The School of Food Science and Biotechnology, Zhejiang Gongshang University, Hangzhou 310018, China.
Institute of Food Science and Technology, Chinese Academy of Agricultural Sciences, Beijing 100193, China.
Food Chem. 2022 Mar 1;371:131149. doi: 10.1016/j.foodchem.2021.131149. Epub 2021 Sep 17.

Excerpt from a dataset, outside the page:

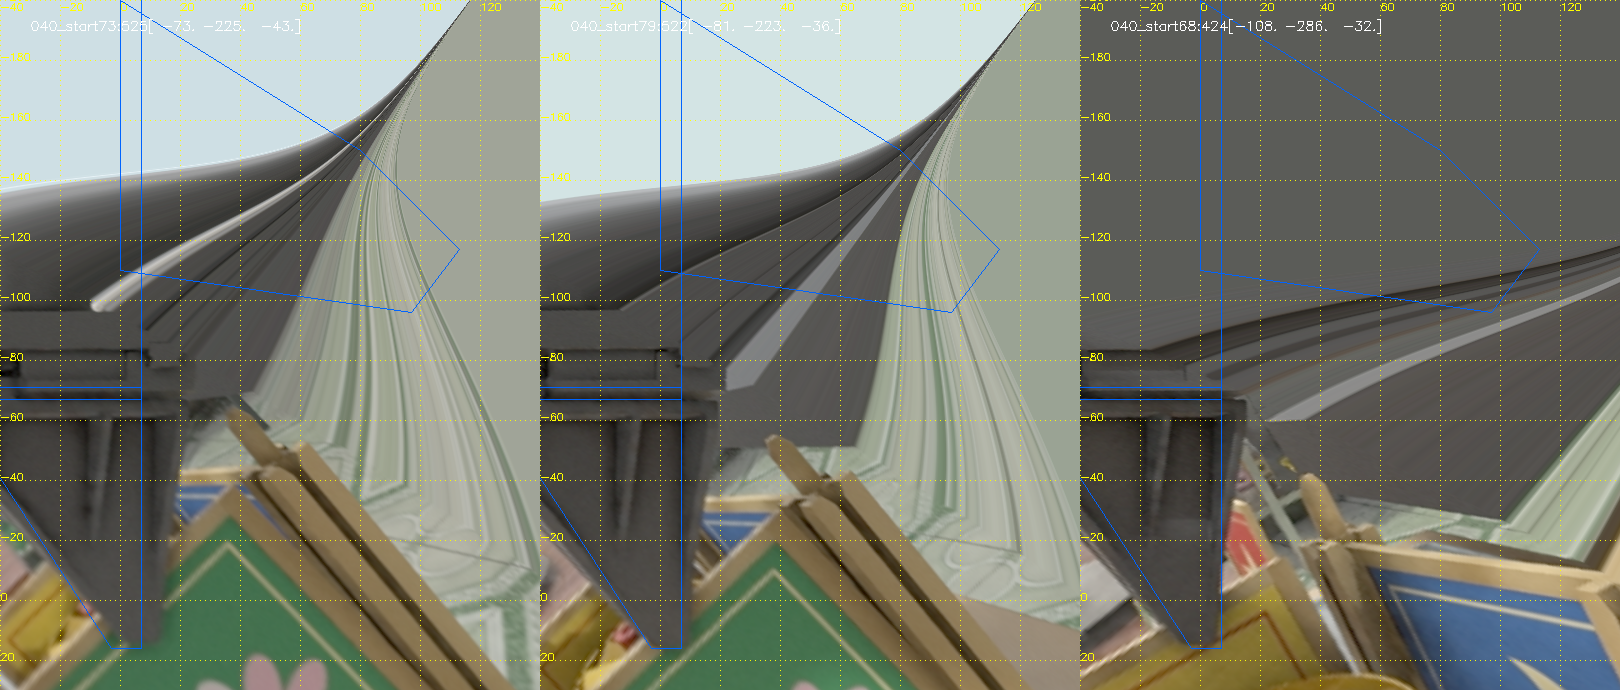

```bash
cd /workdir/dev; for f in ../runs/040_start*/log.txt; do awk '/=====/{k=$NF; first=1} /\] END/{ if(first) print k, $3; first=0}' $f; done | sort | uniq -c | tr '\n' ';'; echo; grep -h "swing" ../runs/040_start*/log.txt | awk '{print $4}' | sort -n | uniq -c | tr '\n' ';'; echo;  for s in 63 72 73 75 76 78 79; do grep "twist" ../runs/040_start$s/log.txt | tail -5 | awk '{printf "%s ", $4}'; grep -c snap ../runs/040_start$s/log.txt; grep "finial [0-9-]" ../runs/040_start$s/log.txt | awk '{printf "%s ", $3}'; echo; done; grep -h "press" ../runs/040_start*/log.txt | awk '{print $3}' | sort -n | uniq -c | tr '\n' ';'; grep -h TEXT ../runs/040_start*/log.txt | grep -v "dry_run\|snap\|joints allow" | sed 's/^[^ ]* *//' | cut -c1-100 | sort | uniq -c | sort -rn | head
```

This work studies the effect of glycerol on the chemical physics of the thermal gelatin of protein from giant squid minced meat. The presence of glycerol induced changes in the nano protein particles (NPP) self-assembled structures. These nanoscale events resulted in dramatic changes on the interactions between proteins when forming gels, with the contribution of ionic interactions increasing by 17% upon gelation, that of hydrogen bonds reducing by 50%, that of hydrophobic interactions decreasing by 45%, and that of disulphide bonding increasing by 18%. Glycerol also induced cluster formation in myofibrillar solutions. As a result, incorporation of glycerol increased springiness, resilience, and adhesiveness of the formed gels by 13%, 25%, and 370% respectively. The heating gelation of myofibrillar proteins was monitored at various temperatures via recording the elastic and storage moduli. Rheology and micro-rheology studies revealed that the presence of glycerol increased G' and G″ of thermally-gelled giant squid meat.
这项工作研究了甘油对巨型鱿鱼肉末蛋白质热明胶的物理化学性质的影响。甘油的存在诱导了纳米蛋白质颗粒(NPP)自组装结构的变化。这些纳米尺度的事件导致了蛋白质在形成凝胶时相互作用的剧烈变化,凝胶化过程中离子相互作用增加了 17%,氢键减少了 50%,疏水相互作用减少了 45%,二硫键增加了 18%。甘油还诱导了肌原纤维溶液中的团聚。结果,甘油的掺入使形成的凝胶的弹性、回弹性和粘性分别增加了 13%、25%和 370%。通过记录弹性模量和储能模量,监测了肌原纤维蛋白在不同温度下的热凝胶化过程。流变学和微观流变学研究表明,甘油的存在增加了热凝胶化巨型鱿鱼肉的 G'和 G″。